Source : The Straits Times, Oct 31, 2008
Orchard Central and other upcoming malls to offer retail space even as economy slows down
ORCHARD Central, the first of three new malls springing up in Orchard Road, is already 60 per cent leased five months ahead of its opening - despite the murky outlook for the economy, including retail spending.
Retail sales have started to slow, albeit slightly, just as Singapore's premier shopping belt is set to boast three new, quality malls.
Lend Lease is building 313@Somerset next door while CapitaLand and Hong Kong's Sun Hung Kai are building Ion Orchard on top of Orchard MRT station.
It has been a decade since a mall was built from scratch in Orchard Road, said Ms Susan Leng, Far East's deputy director, retail management.
Orchard Central, which has 12 floors and two basements, is expected to open in April, ahead of the other two malls.
Far East is working hard to set the mall apart.
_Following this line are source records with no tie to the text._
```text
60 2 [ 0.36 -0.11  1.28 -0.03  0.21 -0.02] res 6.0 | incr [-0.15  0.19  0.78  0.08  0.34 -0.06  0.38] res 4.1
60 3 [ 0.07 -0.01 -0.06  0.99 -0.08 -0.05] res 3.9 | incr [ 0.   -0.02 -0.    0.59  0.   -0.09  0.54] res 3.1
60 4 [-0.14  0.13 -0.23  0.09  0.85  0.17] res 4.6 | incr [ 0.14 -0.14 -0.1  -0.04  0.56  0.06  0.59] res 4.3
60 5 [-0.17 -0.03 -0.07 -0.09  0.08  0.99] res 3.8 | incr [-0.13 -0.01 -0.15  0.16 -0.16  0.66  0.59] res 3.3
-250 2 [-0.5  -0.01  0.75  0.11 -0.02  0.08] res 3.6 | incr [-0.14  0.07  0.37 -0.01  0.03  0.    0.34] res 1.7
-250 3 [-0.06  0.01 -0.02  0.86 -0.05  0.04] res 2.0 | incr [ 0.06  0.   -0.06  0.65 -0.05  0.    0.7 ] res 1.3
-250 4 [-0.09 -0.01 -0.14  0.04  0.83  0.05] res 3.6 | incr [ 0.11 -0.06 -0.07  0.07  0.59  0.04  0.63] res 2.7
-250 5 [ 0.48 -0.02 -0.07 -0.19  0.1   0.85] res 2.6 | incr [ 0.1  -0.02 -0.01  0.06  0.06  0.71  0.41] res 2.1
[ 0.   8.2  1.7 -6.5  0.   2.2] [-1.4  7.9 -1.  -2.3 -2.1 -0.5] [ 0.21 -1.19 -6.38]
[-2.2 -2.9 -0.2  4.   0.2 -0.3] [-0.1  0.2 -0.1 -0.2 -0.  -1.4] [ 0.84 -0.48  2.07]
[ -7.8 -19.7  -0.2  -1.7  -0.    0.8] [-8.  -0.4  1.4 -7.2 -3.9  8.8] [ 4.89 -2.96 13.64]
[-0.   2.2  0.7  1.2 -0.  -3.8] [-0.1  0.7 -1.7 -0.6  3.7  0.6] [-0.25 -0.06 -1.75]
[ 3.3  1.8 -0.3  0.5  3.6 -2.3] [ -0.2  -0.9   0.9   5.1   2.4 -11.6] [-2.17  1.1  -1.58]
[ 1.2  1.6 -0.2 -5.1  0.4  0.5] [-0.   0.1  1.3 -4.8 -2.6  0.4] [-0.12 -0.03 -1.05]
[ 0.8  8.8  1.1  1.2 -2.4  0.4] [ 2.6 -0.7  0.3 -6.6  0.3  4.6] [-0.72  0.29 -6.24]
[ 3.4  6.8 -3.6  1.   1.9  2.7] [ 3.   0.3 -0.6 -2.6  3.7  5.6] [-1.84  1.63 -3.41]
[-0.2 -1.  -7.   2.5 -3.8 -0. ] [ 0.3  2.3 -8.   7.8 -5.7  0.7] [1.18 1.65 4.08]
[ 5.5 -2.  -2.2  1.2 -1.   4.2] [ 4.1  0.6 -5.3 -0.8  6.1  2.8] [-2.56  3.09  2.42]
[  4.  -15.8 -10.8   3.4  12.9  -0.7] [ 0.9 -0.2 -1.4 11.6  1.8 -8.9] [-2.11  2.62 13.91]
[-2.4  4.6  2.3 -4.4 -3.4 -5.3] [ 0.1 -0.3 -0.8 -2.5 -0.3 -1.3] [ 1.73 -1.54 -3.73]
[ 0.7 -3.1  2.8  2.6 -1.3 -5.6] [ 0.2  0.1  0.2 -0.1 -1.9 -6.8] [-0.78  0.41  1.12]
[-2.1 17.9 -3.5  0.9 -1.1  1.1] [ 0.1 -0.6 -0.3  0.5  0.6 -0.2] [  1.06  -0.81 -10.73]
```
It aims to open till 11pm daily and its rooftop garden and a covered walkway will be open to the public 24 hours.
The mall even has a four-storey-high rock-climbing wall aimed at attracting its target group of shoppers aged 21 to 35.
Mr T.K. Goh, founder of The Happy People, which is behind the Ben & Jerry's stores in Singapore, will be setting up the mall's biggest food and beverage (F&B) outlet.
His ice-cream parlour-cum-restaurant and bar will take up a whopping 6,000sqft on the eighth floor.
On weekends, he plans to keep his shop open till 3am or 4am.
The mall's new F&B tenants also include a restaurant brand from Shanxi, China, and a Japanese brand.
Rents at the mall, said Ms Leng, remain in the range of $20 to $70 per sq ft, though they may soften a little going forward, depending on the type of tenants and space taken.
Data from the Urban Redevelopment Authority shows that shop rents dipped 0.6 per cent islandwide in the third quarter, reversing growth of 5.2 per cent in the second quarter.
Retail sales volume fell 1.5 per cent year-on-year from June to August, due to cautious local spending and lower demand from tourists, the Monetary Authority of Singapore said in its latest macroeconomic review. It added that retailers could see slower business towards Christmas and into next year.
'Retail sales have slowed but not significantly yet. But there are forward concerns among tenants. It's a confidence issue,' said an industry source.
Knight Frank's deputy managing director, Mr Danny Yeo, said Orchard Central and Ion Orchard started marketing their space from mid- to late last year so they are doing relatively well given current market conditions.
'Those that started marketing recently and are about to ramp up marketing efforts will face more challenging times.'
Specialists' Centre, Meritus Mandarin Hotel and 313@Somerset are among those with new space available on Orchard.
'Landlords are still holding out. The real test will come after seasonal sales, after the Chinese New Year period. Tenants will try as much as possible to drum up sales now,' said another industry source.